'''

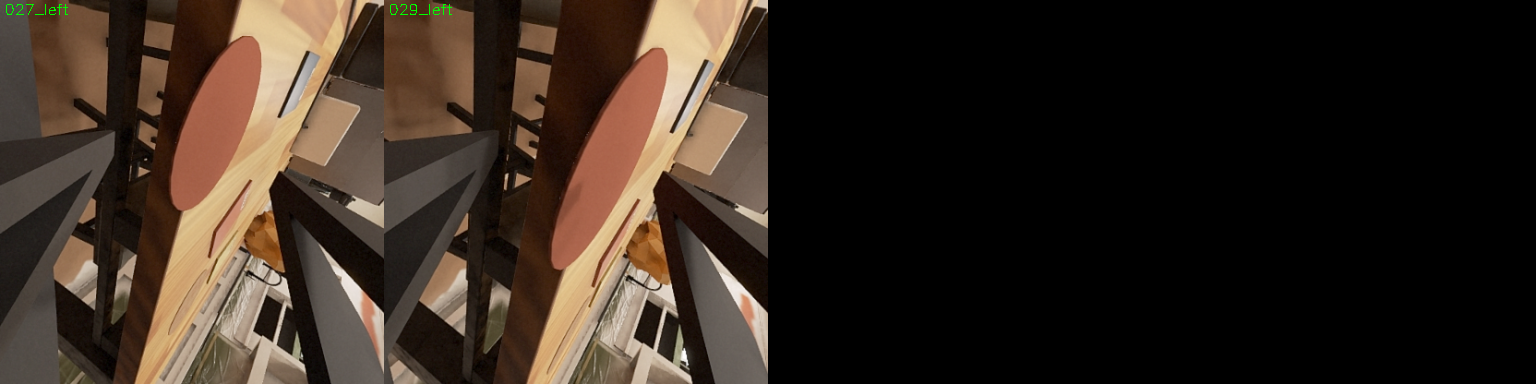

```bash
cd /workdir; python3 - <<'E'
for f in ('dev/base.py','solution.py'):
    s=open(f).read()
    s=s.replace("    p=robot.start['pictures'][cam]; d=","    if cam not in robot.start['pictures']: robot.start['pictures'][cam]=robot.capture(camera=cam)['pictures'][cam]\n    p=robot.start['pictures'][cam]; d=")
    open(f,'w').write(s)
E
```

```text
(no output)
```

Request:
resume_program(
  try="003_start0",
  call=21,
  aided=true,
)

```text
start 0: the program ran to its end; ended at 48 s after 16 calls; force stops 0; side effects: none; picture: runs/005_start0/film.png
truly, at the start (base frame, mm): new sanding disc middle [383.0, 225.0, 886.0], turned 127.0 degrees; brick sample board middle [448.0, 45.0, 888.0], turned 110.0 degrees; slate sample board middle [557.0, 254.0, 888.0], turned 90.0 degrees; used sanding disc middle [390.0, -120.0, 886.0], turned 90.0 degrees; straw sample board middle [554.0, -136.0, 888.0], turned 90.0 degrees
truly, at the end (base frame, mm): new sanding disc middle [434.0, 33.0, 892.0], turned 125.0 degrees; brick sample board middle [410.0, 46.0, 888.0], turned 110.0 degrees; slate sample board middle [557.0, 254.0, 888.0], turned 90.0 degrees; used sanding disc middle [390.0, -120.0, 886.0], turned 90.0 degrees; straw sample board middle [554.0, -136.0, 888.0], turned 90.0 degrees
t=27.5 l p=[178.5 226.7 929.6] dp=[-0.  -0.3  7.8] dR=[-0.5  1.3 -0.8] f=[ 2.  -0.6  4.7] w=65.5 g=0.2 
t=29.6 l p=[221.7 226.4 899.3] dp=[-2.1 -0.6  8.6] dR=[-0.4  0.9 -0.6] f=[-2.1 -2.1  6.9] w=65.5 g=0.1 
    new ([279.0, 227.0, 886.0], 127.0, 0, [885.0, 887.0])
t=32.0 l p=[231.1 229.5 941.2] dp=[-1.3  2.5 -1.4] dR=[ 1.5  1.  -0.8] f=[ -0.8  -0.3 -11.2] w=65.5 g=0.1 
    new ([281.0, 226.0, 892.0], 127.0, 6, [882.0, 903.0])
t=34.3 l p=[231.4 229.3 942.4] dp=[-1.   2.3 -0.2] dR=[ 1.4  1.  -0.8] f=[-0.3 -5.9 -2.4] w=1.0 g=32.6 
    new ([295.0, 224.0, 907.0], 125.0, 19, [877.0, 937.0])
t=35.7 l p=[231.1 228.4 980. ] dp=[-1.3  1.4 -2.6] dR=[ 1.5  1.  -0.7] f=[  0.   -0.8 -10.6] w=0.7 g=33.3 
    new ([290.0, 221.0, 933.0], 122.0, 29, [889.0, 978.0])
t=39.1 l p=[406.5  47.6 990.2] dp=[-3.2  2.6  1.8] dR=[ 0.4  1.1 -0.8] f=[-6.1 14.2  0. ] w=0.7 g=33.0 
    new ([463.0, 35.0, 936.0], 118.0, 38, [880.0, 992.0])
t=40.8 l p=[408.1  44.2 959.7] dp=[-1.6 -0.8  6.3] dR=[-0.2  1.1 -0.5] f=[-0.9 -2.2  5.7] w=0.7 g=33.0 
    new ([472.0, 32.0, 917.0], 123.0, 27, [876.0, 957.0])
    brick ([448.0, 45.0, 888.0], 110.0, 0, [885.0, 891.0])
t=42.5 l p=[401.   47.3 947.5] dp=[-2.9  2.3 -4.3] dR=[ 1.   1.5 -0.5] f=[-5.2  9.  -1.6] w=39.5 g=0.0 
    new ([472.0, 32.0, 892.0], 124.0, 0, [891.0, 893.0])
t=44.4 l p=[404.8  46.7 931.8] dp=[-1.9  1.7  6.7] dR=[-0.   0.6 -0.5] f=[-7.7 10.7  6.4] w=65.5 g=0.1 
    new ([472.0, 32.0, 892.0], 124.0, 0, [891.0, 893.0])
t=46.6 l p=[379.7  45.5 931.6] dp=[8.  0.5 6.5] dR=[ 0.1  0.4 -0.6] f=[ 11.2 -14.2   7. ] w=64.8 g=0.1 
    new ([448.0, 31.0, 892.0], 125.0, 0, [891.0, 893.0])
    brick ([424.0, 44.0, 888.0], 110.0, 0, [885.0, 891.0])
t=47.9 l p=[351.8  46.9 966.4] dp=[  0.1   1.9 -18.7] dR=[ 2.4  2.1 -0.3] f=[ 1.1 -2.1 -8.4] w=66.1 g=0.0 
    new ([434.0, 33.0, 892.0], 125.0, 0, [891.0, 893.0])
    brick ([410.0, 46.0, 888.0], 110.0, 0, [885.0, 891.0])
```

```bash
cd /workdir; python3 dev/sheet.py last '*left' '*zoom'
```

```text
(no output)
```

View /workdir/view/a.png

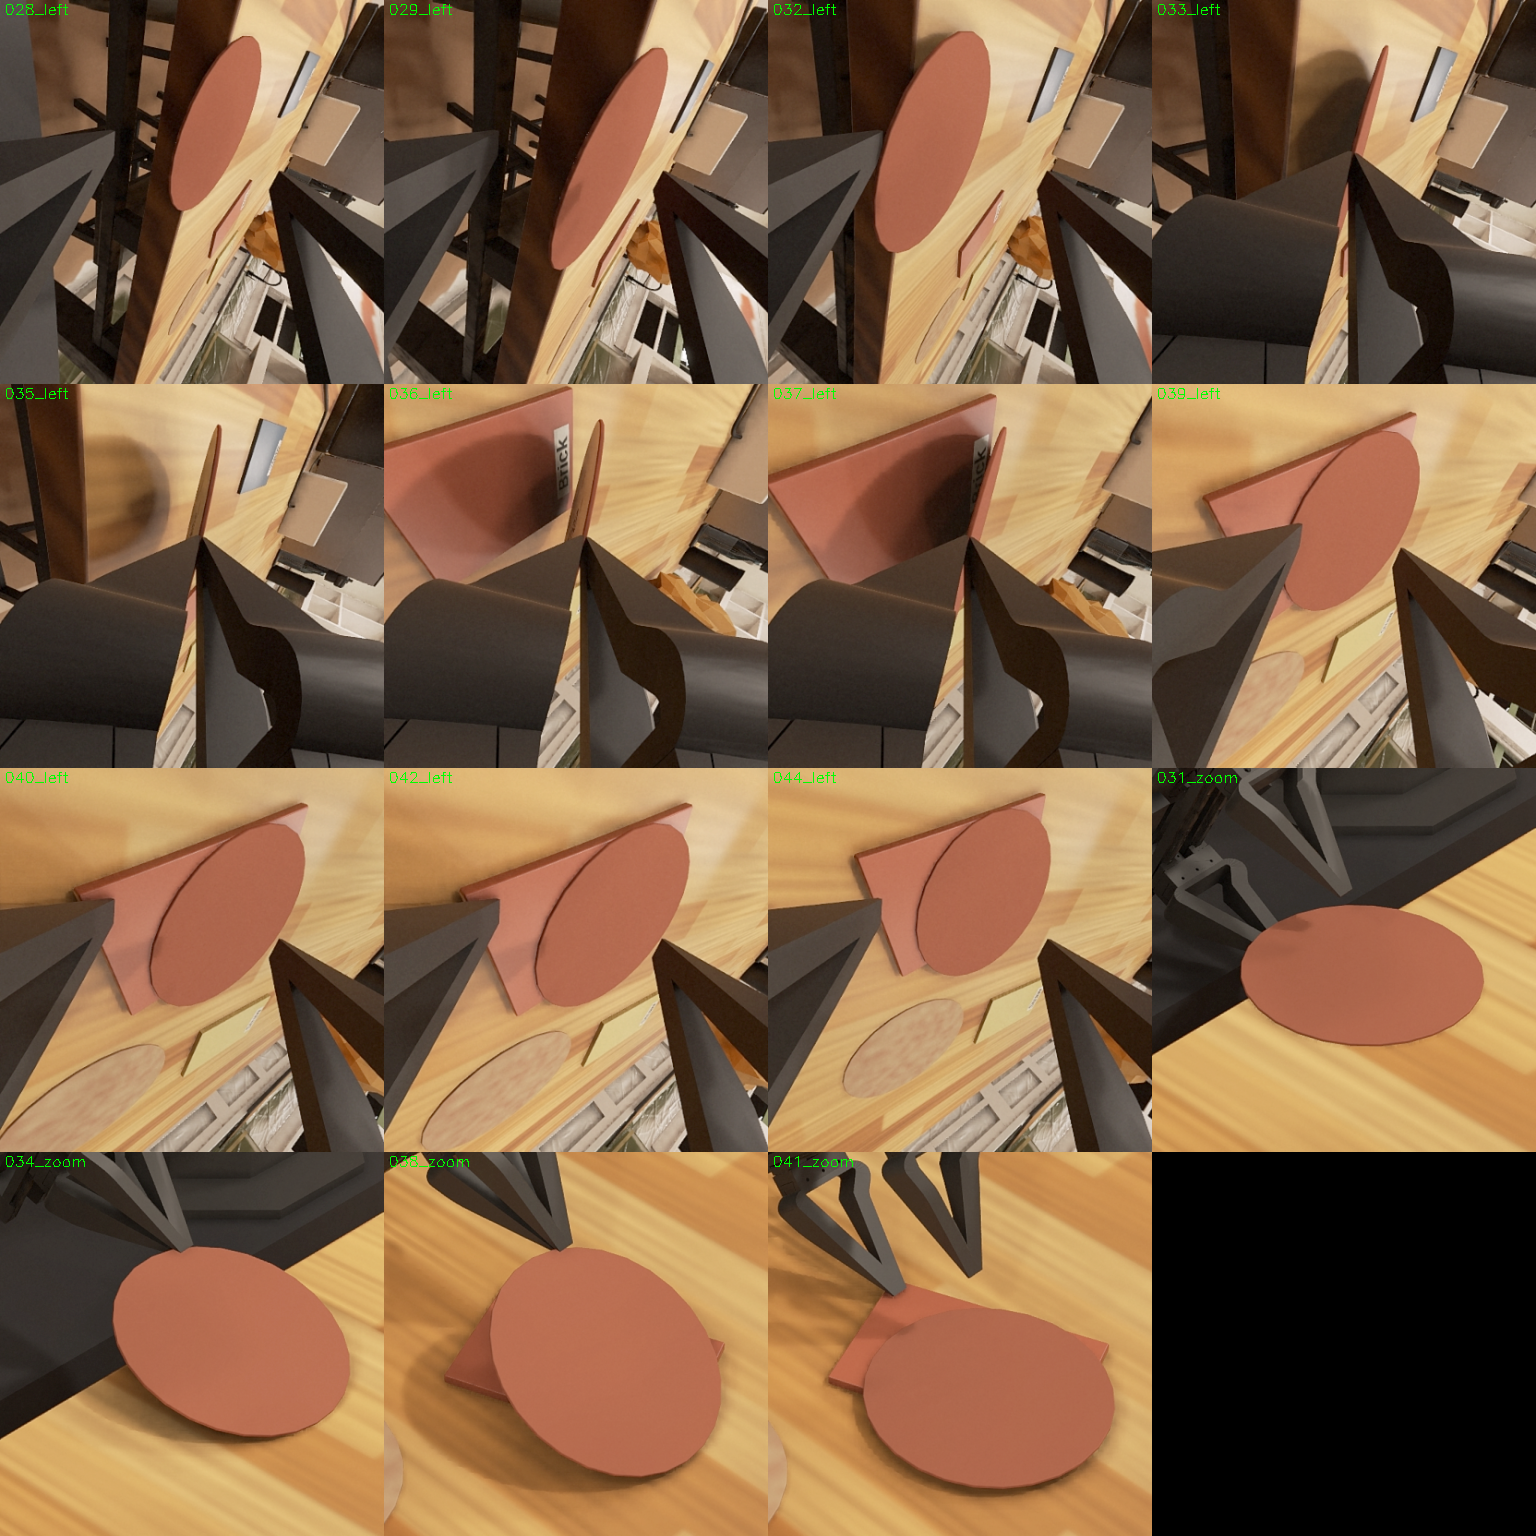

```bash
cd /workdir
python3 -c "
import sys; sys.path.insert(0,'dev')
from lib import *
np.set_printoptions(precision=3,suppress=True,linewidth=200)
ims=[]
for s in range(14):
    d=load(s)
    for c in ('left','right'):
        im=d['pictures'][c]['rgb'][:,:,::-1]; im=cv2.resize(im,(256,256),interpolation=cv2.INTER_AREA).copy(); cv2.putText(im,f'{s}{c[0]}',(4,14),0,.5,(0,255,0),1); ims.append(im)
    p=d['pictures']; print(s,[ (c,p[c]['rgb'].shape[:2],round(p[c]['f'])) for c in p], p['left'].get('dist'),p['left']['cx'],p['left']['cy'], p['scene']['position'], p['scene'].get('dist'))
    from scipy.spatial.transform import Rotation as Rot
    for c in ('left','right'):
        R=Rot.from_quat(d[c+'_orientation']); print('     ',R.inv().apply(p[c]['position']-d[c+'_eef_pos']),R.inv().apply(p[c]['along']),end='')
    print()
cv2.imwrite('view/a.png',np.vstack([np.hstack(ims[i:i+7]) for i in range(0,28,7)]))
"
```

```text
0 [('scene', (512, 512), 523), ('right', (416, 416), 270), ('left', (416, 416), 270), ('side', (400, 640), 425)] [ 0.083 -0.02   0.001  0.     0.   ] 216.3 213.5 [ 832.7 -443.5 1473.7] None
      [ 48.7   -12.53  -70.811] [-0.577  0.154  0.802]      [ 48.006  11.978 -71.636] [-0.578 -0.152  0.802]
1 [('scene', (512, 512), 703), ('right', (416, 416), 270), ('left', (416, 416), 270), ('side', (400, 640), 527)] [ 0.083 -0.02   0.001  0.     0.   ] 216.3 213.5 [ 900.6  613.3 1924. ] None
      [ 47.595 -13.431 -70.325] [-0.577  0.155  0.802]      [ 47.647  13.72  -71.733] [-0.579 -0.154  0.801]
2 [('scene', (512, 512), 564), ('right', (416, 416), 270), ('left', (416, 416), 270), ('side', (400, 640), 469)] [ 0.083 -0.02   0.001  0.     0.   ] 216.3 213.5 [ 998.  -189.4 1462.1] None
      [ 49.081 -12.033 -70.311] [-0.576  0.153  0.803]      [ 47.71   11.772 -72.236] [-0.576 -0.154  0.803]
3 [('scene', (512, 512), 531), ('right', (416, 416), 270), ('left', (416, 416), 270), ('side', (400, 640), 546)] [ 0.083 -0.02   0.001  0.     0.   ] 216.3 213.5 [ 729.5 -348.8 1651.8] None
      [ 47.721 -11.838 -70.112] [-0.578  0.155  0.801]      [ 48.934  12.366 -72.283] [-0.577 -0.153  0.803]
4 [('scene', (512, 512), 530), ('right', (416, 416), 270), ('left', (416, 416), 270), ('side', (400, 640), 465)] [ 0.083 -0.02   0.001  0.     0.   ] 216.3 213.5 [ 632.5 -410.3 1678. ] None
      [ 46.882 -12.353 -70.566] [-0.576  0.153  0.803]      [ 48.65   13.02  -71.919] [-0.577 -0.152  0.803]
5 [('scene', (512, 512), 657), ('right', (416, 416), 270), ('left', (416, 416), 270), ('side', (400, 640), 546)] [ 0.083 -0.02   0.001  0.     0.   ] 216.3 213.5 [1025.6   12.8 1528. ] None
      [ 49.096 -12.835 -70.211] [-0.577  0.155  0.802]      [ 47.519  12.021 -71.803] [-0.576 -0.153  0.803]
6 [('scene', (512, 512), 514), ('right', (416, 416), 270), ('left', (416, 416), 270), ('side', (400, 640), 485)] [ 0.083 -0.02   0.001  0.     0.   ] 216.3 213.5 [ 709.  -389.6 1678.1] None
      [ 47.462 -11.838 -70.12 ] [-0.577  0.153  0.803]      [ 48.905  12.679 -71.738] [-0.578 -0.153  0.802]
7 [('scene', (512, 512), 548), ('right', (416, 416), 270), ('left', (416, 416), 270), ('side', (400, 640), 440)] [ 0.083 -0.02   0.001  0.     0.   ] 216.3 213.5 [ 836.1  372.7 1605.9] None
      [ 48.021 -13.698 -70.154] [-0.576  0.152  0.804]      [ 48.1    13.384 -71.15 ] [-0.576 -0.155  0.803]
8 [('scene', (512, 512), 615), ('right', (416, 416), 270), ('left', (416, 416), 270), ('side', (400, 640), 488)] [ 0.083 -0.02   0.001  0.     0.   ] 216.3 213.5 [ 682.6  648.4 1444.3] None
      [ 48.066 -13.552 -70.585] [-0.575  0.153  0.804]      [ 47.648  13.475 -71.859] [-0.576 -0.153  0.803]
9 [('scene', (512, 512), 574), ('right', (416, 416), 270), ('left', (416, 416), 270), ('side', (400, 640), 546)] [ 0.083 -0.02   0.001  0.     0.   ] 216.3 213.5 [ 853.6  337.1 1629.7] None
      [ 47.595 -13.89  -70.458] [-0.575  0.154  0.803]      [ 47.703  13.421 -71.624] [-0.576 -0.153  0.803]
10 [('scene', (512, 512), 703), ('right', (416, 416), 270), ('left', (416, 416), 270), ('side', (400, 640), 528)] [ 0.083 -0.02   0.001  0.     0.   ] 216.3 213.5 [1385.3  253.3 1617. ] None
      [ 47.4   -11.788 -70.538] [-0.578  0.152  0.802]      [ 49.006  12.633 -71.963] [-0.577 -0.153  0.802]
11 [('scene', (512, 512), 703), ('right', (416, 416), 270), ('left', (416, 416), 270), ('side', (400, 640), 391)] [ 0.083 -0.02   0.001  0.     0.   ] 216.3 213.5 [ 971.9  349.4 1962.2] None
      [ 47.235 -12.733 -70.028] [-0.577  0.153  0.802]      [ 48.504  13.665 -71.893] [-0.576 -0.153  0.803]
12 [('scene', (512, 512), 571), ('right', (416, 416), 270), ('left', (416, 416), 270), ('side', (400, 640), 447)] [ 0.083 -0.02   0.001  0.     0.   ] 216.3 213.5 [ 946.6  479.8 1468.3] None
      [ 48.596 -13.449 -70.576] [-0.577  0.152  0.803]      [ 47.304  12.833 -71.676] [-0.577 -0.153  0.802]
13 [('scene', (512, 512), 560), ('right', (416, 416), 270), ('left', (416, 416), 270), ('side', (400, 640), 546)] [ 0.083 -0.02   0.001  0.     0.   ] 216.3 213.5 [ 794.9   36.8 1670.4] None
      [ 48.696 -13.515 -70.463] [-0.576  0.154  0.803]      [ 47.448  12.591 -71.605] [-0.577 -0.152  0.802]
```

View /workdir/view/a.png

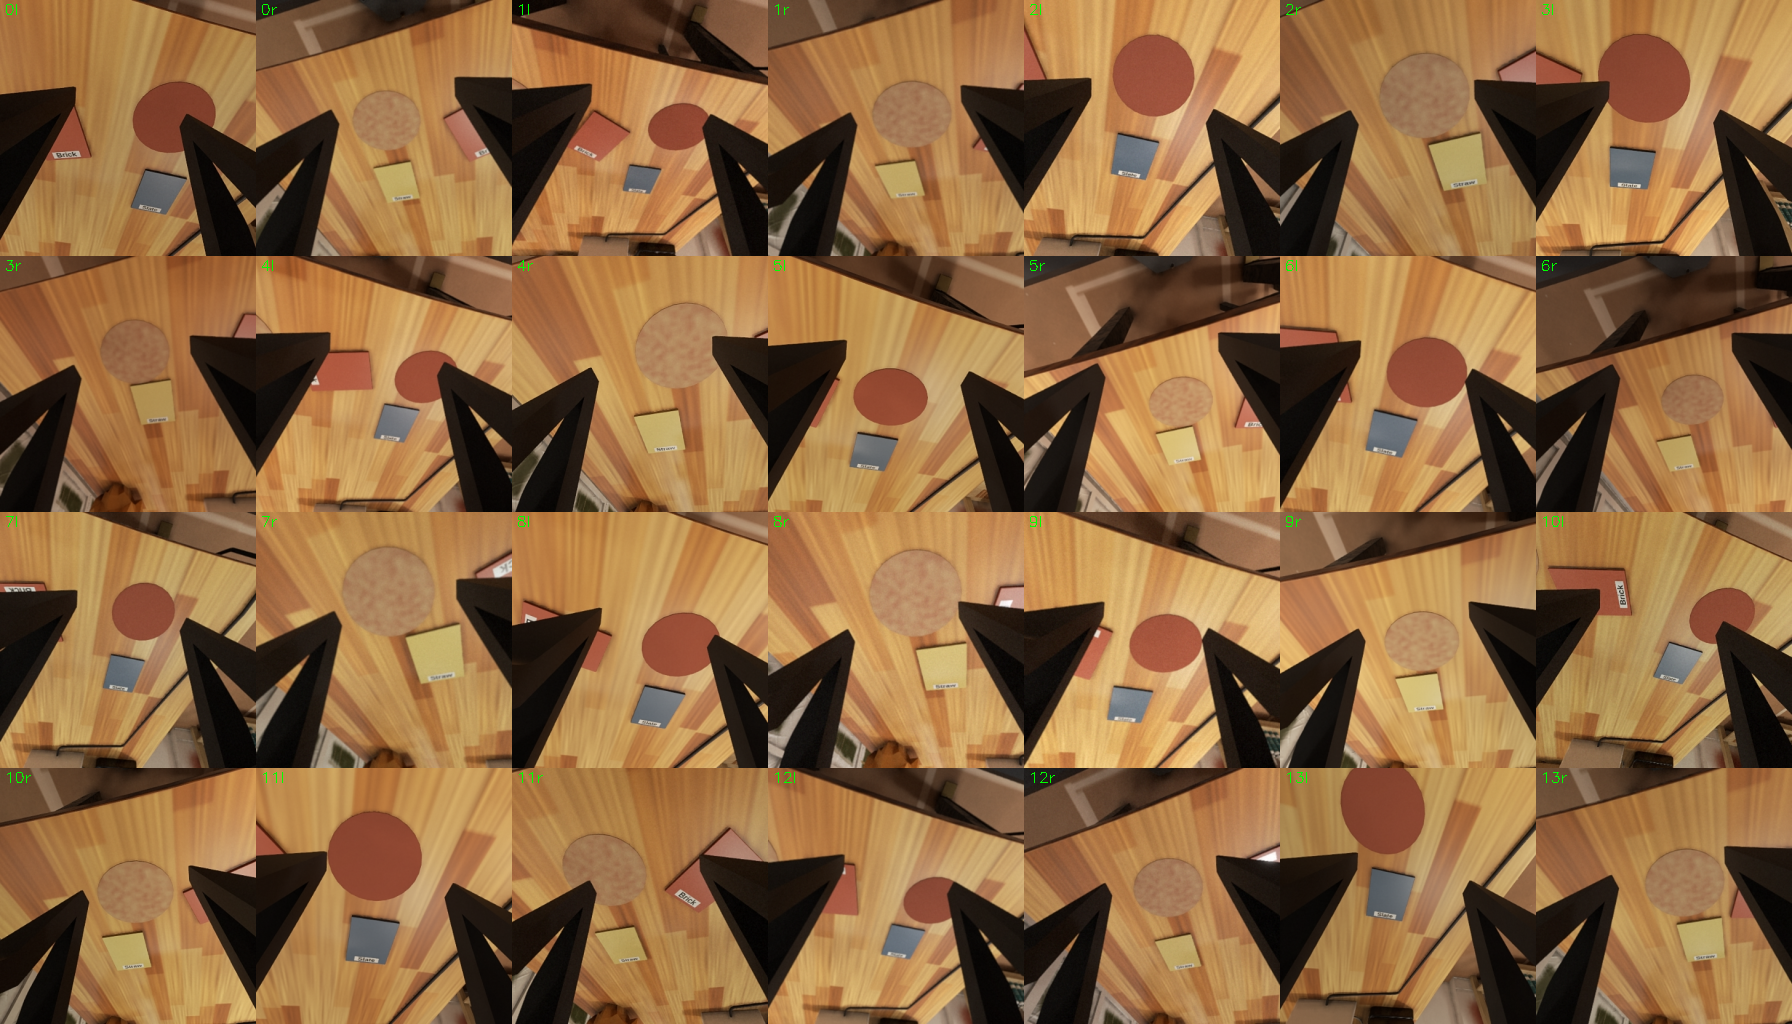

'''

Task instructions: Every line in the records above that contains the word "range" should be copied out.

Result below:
for s in range(14):
cv2.imwrite('view/a.png',np.vstack([np.hstack(ims[i:i+7]) for i in range(0,28,7)]))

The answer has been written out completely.